01.11.2016

Mal Rugby-Ei, mal Diskus

Neue Simulationen und Messungen ermöglichen Bestimmung der Form von Atomkernen.

Ein Atomkern besteht aus einer bestimmten Anzahl von Protonen und Neutronen, je nachdem welches Isotop eines chemischen Elements er darstellt. Seit langem ist bekannt, dass Atomkerne verschiedene Gestalten annehmen können. Viele sind kugel­förmig, andere sind geformt wie ein Rugby-Ball oder wie eine Diskus­scheibe. Einige Atomkerne können sogar ihre Form spontan ändern. Bei einer solchen Form­änderung geben sie entweder Energie ab oder nehmen welche auf, wobei sie wegen der Äquivalenz von Masse und Energie dabei ein wenig leichter oder schwerer werden. Bisher waren die Ursachen des Formwechsels von Atomkernen, genauso wie die Ursachen vieler anderer Kern­eigenschaften, weitgehend unklar.

Abb.: Verschieden angeregte Kernzustände von Zirkon-96 (Bild: C. Kremer et al.)

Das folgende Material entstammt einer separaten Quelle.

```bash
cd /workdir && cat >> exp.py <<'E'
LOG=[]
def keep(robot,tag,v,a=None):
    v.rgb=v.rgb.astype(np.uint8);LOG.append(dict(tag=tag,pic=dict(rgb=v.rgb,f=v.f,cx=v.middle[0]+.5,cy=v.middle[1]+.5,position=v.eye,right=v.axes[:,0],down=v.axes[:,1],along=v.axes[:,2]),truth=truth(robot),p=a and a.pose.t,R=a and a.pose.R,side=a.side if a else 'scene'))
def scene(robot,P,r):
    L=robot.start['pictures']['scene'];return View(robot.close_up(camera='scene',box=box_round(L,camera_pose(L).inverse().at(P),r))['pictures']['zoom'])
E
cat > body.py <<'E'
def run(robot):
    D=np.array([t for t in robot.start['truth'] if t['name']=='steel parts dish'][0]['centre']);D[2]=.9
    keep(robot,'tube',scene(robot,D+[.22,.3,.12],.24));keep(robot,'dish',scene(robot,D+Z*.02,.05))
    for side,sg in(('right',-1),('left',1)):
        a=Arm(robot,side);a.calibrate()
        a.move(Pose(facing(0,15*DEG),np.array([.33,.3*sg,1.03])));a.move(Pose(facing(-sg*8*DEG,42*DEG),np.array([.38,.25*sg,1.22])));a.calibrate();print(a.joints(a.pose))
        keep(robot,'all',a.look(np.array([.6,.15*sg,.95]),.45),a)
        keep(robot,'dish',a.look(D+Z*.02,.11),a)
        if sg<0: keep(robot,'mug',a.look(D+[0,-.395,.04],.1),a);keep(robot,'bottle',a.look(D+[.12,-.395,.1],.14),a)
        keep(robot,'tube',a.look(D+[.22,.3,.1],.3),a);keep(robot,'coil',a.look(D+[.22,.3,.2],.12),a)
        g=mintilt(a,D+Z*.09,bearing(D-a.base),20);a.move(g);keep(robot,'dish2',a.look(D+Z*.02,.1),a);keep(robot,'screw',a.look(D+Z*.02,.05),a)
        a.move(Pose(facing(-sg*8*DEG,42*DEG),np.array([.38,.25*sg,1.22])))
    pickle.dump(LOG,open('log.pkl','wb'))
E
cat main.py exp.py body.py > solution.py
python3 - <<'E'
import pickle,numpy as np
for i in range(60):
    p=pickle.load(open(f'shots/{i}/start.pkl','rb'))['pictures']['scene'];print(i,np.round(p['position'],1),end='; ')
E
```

Physiker um den Tokioter Professor Takaharu Otsuka haben eine Theorie entwickelt, die die Eigenschaften eines Atomkerns auf die Kräfte zwischen den vielen im Kern befindlichen Protonen und Neutronen zurückführt und es ermöglicht, etwa die Gestalt eines Atomkerns in einem Groß-Computer zu berechnen. Die Berechnungen am Forschungs­zentrum Riken in Tokio wurden für verschiedene Isotope des Metalls Zirkon mit 40 Protonen und Neutronenzahlen von 50 bis 70 durchgeführt, wobei mehr als 1023 unterschiedliche Quanten­zustände berücksichtigt werden mussten, ein Weltrekord. Die mehr­wöchigen Berechnungen ergaben, dass das Isotop Zr-96 mit 56 Neutronen im leichtesten Zustand kugelförmig und in einem nur wenig schwereren Quanten­zustand Rugby-Ball-artig deformiert sein müsse.

Die TU Darmstadt verfügt mit ihrem Elektronen­beschleuniger über eines der präzisesten Mess­instrumente, die die Theorien der japanischen Physiker testen können. Ein Team von Experimental­physikern um den Direktor des Instituts für Kernphysik der TU Darmstadt, Norbert Pietralla, führte Präzisions­messungen durch, bei denen die Forscher hoch­energetische Strahlen von Elektronen an einer Folie aus Zirkon streuten und ihre Energieabgabe an die darin enthaltenen Kerne des Isotops 96Zr präzise vermaßen. So wird die Gestalt der Atomkerne wie in einem hoch­auflösenden Elektronen­mikroskop nachweisbar. „Unsere Messungen bestätigen die Theorie der Kollegen aus Tokio“, sagt Pietralla. Damit liege nun das Verständnis vor, um nicht nur die Gestalt von Atom­kernen sondern viele weitere Eigenschaften dieser komplexen Quanten­objekte zu berechnen und verlässlich vorherzusagen.